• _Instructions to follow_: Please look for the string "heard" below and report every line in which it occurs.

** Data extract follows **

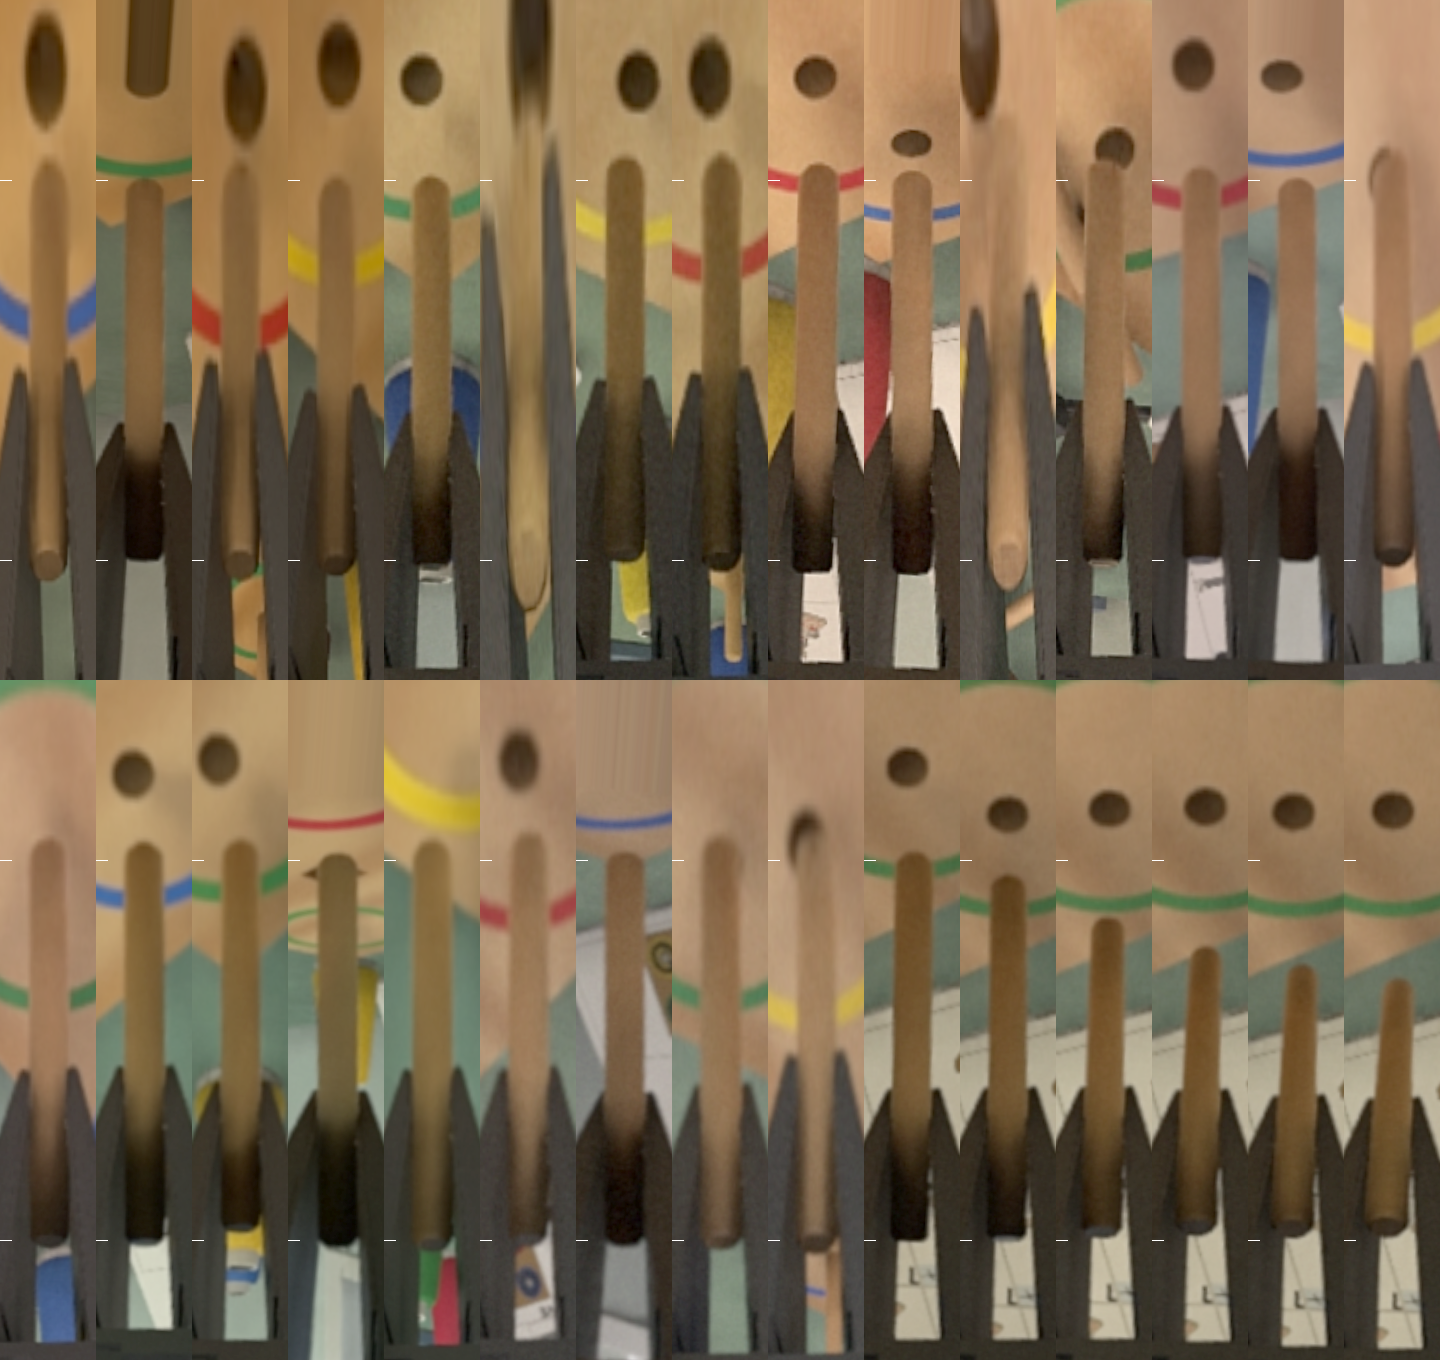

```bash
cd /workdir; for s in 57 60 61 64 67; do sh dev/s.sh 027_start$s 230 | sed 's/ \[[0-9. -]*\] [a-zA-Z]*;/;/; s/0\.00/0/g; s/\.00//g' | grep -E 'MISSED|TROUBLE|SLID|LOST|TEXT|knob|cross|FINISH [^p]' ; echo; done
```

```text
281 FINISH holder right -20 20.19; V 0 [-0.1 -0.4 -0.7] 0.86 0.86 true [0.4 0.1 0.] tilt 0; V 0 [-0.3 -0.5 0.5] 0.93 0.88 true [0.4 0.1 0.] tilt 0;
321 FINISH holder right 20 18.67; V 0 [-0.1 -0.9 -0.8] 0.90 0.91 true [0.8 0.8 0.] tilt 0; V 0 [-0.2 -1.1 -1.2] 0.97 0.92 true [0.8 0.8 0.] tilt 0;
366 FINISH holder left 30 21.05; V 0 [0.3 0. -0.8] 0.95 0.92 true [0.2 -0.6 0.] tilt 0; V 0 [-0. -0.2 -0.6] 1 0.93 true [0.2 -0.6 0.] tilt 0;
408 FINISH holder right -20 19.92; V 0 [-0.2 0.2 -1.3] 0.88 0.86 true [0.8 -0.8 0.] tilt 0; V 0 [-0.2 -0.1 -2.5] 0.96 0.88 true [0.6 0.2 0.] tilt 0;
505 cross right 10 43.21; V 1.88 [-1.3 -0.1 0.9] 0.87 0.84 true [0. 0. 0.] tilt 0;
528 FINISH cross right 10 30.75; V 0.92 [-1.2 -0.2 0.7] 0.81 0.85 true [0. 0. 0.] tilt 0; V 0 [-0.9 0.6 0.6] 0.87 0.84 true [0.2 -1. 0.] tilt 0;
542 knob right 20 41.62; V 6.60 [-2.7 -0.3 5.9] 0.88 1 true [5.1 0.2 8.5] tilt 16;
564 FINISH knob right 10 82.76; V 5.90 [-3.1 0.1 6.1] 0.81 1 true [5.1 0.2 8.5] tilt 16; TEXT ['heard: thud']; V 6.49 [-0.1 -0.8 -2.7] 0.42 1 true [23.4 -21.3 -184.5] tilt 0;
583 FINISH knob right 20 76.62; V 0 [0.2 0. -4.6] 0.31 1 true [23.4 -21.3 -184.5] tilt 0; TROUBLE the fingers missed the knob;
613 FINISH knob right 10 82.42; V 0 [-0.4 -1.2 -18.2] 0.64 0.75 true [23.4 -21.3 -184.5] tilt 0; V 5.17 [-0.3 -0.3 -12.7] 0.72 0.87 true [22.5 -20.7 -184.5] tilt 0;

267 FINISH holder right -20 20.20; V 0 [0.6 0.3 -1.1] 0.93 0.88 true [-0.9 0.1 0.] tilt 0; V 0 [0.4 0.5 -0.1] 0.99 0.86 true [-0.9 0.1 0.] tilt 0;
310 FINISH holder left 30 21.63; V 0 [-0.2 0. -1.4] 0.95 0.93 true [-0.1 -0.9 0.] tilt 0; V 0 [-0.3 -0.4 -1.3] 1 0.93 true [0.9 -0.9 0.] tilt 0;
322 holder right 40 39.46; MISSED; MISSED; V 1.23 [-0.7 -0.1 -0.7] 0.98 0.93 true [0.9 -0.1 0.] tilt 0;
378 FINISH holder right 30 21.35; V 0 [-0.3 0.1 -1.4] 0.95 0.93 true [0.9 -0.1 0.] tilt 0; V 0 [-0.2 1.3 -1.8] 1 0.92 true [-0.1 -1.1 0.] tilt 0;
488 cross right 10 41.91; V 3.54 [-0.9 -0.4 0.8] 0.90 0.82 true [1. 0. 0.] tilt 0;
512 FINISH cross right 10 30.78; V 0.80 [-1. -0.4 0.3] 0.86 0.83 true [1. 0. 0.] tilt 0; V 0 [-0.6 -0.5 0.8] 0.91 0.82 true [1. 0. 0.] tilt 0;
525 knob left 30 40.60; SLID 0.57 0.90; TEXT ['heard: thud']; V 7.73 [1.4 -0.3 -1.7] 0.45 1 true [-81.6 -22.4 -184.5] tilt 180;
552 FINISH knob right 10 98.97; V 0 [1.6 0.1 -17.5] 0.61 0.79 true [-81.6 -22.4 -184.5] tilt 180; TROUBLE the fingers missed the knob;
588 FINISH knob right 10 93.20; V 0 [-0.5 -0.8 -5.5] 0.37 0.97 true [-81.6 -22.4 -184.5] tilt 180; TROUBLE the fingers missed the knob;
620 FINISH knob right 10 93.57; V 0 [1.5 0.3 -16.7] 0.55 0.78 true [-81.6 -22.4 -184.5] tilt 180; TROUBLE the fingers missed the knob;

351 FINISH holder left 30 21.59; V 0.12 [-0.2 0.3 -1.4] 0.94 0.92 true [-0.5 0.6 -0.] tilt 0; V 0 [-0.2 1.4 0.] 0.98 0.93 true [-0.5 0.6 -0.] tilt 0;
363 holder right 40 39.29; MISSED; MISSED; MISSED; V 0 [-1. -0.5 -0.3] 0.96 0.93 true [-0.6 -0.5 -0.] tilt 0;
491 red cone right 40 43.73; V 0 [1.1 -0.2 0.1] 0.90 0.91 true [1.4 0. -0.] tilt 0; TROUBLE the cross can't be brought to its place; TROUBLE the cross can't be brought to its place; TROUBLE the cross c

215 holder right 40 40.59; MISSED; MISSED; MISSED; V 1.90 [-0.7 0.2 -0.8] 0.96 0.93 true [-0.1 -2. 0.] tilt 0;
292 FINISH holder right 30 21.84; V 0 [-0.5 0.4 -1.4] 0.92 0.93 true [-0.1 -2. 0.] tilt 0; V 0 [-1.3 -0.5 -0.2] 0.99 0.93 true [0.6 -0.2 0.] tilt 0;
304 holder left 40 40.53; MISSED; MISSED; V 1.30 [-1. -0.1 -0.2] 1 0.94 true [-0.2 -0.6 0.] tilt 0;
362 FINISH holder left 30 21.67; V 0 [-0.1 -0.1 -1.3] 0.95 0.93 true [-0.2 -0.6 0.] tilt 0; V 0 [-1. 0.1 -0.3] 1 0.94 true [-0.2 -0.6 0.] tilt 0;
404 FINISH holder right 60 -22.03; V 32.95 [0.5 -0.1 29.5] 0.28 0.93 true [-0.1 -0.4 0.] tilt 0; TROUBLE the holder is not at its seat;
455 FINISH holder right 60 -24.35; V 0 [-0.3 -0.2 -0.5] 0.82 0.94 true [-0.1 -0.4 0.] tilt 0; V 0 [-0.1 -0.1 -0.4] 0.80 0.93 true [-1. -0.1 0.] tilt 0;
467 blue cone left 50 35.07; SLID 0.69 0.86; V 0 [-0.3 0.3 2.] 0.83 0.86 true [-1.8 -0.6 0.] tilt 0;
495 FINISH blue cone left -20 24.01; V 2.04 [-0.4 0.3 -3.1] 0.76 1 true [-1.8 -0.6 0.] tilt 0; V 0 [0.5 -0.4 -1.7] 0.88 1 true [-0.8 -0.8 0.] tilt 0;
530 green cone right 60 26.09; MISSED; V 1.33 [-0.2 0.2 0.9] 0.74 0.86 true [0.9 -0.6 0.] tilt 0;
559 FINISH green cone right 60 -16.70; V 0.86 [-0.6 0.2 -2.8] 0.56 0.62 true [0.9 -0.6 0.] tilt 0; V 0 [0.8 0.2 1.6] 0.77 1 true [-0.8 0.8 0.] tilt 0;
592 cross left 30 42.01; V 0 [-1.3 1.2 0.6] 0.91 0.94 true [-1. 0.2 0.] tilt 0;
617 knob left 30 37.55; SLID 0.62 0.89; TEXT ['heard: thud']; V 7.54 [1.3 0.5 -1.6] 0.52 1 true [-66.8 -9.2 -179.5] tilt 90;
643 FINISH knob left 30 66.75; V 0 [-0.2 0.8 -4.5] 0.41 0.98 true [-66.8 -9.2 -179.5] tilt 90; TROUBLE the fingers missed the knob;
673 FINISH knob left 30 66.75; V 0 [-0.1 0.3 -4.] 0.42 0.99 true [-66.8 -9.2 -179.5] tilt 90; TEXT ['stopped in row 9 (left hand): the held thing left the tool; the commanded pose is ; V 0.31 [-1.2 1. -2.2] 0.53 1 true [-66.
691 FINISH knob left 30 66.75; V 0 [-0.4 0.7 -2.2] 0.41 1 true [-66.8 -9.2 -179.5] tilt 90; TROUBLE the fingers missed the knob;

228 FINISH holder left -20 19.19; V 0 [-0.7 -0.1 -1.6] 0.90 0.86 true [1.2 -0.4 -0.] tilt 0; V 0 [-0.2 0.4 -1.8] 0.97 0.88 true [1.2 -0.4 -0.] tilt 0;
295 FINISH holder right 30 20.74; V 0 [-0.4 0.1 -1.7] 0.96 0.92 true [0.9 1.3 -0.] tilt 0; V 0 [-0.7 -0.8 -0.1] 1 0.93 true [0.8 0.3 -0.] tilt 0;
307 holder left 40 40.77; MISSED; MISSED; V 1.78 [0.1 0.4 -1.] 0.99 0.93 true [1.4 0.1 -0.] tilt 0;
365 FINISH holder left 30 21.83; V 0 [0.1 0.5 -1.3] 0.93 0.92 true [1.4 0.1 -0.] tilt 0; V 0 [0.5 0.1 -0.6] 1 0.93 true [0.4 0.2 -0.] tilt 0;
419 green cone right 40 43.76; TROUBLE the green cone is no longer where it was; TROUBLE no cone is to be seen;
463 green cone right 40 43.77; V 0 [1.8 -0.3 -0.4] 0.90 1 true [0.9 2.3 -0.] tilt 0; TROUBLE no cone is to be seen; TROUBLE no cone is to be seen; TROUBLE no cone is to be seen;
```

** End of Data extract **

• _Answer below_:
564 FINISH knob right 10 82.76; V 5.90 [-3.1 0.1 6.1] 0.81 1 true [5.1 0.2 8.5] tilt 16; TEXT ['heard: thud']; V 6.49 [-0.1 -0.8 -2.7] 0.42 1 true [23.4 -21.3 -184.5] tilt 0;
525 knob left 30 40.60; SLID 0.57 0.90; TEXT ['heard: thud']; V 7.73 [1.4 -0.3 -1.7] 0.45 1 true [-81.6 -22.4 -184.5] tilt 180;
617 knob left 30 37.55; SLID 0.62 0.89; TEXT ['heard: thud']; V 7.54 [1.3 0.5 -1.6] 0.52 1 true [-66.8 -9.2 -179.5] tilt 90;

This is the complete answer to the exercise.